The woman she took me to was white and quiet as well. She had black hair streaked with gray swept back from a high forehead, and her uniform was gray not black or green like everyone else’s. She sat behind a large desk with her hands clasped in front of her. Her eyes were small and very blue under thin dark brows. She gestured to a chair and I sat down.
She smiled, but to herself rather than to me. Eventually she said, ‘You don’t remember me.’ She seemed pleased rather than offended. ‘I’m Frieda Kelleran.’
A rush of images filled my mind: my mother’s long dark hair and gold earrings, a room cluttered with books and boxes and too much furniture, a gloved hand and a gray coat and a walk up the school driveway.
‘Ah,’ she said. ‘Now you remember. Welcome home, Nikolai.’
Frieda. Friend of my mother. Who’d enrolled me at Tornmoor, and then disappeared from my life entirely. Here she was. Back.
‘Home,’ I said. ‘Is that what this is?’
‘Certainly.’
‘Have I done it then?’
‘Done what?’
‘What you wanted. Led you to my father.’
‘Well—’
‘It was a good plan. I see that now. Stick me in Tornmoor and you have all that leverage to use against him in the Marsh. But he escapes – probably not in your plan. And then you get reports that he’s dead. That’s probably more like your plan. So you forget about me, but you leave me there in case, one day, I might be useful. And now I have been. I’ve led you right to him, and here I am: leverage all over again. Have I got that right? I think you might be disappointed, though, in just how much use I can be. But still – at least you know that he’s alive and over there. I’ve told you that much.’
‘You’re angry. I understand that.’
‘Do you?’
‘But we’re not the ones you should be angry with. Your father abandoned you to Tornmoor, and then when you went over the river in, I must say, an admirable feat of bravery, he used you. You must have worked this out by now. By jamming those triggers they could kill the Hendry boy and in the resulting chaos the Breken hostage could escape.’
‘Why would
they do that? They were getting her back anyway.’
‘I’d have thought that was obvious. A message to us that they mean to pursue this fight to the bitter end. And it will be bitter.

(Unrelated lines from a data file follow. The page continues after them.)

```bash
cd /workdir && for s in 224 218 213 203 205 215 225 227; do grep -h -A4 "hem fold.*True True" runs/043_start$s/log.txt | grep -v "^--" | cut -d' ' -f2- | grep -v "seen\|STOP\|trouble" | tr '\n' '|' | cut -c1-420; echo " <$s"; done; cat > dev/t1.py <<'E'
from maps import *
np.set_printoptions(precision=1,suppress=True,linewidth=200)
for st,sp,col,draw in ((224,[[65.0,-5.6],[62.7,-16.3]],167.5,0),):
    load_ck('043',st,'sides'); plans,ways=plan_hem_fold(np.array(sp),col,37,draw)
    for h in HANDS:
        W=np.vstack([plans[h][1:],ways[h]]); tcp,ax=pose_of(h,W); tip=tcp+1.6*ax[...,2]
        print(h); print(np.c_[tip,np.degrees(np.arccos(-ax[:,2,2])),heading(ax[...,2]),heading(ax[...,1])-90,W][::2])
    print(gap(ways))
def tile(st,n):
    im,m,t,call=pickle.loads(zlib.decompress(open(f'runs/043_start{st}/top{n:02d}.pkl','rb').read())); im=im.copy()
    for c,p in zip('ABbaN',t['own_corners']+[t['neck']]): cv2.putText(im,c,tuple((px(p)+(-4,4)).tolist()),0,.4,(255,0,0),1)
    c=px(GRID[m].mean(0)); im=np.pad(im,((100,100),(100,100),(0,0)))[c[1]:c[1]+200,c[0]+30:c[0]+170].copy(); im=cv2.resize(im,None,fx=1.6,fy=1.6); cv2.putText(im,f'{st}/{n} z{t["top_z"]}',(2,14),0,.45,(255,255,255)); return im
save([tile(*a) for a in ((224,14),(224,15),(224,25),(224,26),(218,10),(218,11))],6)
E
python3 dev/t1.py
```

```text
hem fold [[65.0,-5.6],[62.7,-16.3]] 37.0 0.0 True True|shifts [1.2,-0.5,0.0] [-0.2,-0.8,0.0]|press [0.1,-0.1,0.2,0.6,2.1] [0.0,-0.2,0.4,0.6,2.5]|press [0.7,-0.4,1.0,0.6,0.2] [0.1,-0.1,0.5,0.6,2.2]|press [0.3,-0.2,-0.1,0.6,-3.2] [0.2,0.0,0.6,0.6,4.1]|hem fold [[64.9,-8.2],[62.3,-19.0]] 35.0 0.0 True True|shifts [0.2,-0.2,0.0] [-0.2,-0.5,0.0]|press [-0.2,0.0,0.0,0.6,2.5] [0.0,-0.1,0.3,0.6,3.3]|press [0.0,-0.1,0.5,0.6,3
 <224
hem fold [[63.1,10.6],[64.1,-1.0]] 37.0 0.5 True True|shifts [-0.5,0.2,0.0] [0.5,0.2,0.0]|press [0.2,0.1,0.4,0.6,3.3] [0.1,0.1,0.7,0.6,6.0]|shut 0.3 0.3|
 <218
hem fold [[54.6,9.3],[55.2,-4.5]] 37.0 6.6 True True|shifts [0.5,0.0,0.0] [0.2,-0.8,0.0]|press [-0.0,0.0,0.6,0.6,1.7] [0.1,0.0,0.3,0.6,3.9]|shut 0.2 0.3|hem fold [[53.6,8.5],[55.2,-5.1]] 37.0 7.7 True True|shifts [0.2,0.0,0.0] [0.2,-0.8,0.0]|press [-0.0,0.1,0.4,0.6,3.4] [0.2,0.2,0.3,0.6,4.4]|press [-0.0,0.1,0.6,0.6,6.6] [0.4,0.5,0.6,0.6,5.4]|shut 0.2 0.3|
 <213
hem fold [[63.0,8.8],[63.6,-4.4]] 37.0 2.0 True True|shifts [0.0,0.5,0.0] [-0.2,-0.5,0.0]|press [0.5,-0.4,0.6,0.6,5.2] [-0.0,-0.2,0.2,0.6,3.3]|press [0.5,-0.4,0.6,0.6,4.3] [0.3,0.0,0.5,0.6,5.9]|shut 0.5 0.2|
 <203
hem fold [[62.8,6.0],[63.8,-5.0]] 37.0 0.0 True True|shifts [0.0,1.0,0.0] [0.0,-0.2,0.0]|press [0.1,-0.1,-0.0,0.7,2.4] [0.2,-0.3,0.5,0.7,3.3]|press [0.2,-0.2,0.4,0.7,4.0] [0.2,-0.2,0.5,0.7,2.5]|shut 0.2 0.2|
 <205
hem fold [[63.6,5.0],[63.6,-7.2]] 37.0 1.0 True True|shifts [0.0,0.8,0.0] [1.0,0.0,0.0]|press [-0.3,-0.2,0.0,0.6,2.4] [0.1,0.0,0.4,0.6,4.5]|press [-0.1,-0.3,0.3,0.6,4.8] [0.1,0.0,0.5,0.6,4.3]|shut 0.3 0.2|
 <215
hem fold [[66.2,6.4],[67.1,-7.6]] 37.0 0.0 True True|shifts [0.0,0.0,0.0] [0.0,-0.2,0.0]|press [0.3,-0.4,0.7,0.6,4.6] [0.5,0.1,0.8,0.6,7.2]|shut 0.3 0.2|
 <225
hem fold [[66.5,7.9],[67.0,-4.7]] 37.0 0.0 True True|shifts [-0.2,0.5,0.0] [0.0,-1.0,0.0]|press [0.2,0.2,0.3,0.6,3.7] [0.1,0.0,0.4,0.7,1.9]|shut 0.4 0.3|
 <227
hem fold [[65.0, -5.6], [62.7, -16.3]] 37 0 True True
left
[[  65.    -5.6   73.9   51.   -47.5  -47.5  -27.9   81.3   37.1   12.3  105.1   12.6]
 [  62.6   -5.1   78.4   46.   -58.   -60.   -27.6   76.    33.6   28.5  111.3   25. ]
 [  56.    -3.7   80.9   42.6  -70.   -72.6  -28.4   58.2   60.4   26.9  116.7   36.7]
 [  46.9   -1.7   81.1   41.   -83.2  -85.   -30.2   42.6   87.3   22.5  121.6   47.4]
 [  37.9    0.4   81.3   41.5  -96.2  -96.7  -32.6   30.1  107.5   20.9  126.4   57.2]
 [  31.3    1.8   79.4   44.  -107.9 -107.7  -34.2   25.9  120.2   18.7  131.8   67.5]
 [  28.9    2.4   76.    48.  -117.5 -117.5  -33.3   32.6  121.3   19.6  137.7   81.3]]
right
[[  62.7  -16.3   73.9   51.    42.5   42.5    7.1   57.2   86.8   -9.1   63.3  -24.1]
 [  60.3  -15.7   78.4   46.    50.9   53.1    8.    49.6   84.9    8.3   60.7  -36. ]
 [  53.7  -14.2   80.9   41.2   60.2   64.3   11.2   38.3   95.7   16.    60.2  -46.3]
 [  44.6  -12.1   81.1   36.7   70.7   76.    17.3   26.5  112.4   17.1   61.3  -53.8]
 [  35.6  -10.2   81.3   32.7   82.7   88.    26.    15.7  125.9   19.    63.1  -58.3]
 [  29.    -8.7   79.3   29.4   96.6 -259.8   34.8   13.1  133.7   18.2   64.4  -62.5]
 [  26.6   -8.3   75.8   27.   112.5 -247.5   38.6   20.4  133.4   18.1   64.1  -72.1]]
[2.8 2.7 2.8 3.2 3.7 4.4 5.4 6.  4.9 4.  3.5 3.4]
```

The hostage is still here and we are more determined than ever to punish the insurgency and push it to a satisfactory conclusion. They have made a grave tactical error and they will pay for it.’ She peered at me. ‘You’re one of us, Nikolai. I think you know that. You can do good work here. You have grounding in the field. Facility with Breken. Understanding of their ways. And you know just how warlike and unforgiving they are. We want you with us, working for peace. Surely you want peace?’
‘They’d negotiate, you know,’ I said. ‘Some of them. If you came to the table, with terms, they’d talk.’
‘There will be no negotiation with the hostiles as long as they take up arms. It’s out of the question.’
She pressed a button on her desk and said, ‘Proceed,’ to someone; I couldn’t see who. The wall lit up with faces: Levkova, Vega, and a host of others. The images were fuzzy, like they’d been taken from a long way off and magnified multiple times.
She said, ‘You’ve given us a commentary on life over the river. I know you didn’t agree to do that, and I’m sorry you didn’t have a chance to consent, but time was of the essence. We couldn’t wait for you to recover.’ The parade of faces and figures streamed across the wall. ‘We know some of these people. We don’t know them all. We’re asking you to identify as many as you can, so that we can match them with your commentary. We want to know who’s with CFM, who’s Remnant, rank, popular status, you know the kind of thing. We want peace, Nikolai. You can help us achieve that.’
I watched them go by, my mouth dry and my heart beating hard and when the wall went blank I stood up. She said, ‘You need time to think. I understand that. You have twenty-four hours.’ She punched a button and spoke to the air again. ‘An escort please.’
She smiled up at me. ‘You haven’t asked me about your mother. Surely you have some questions. I was a good friend of hers, you know.’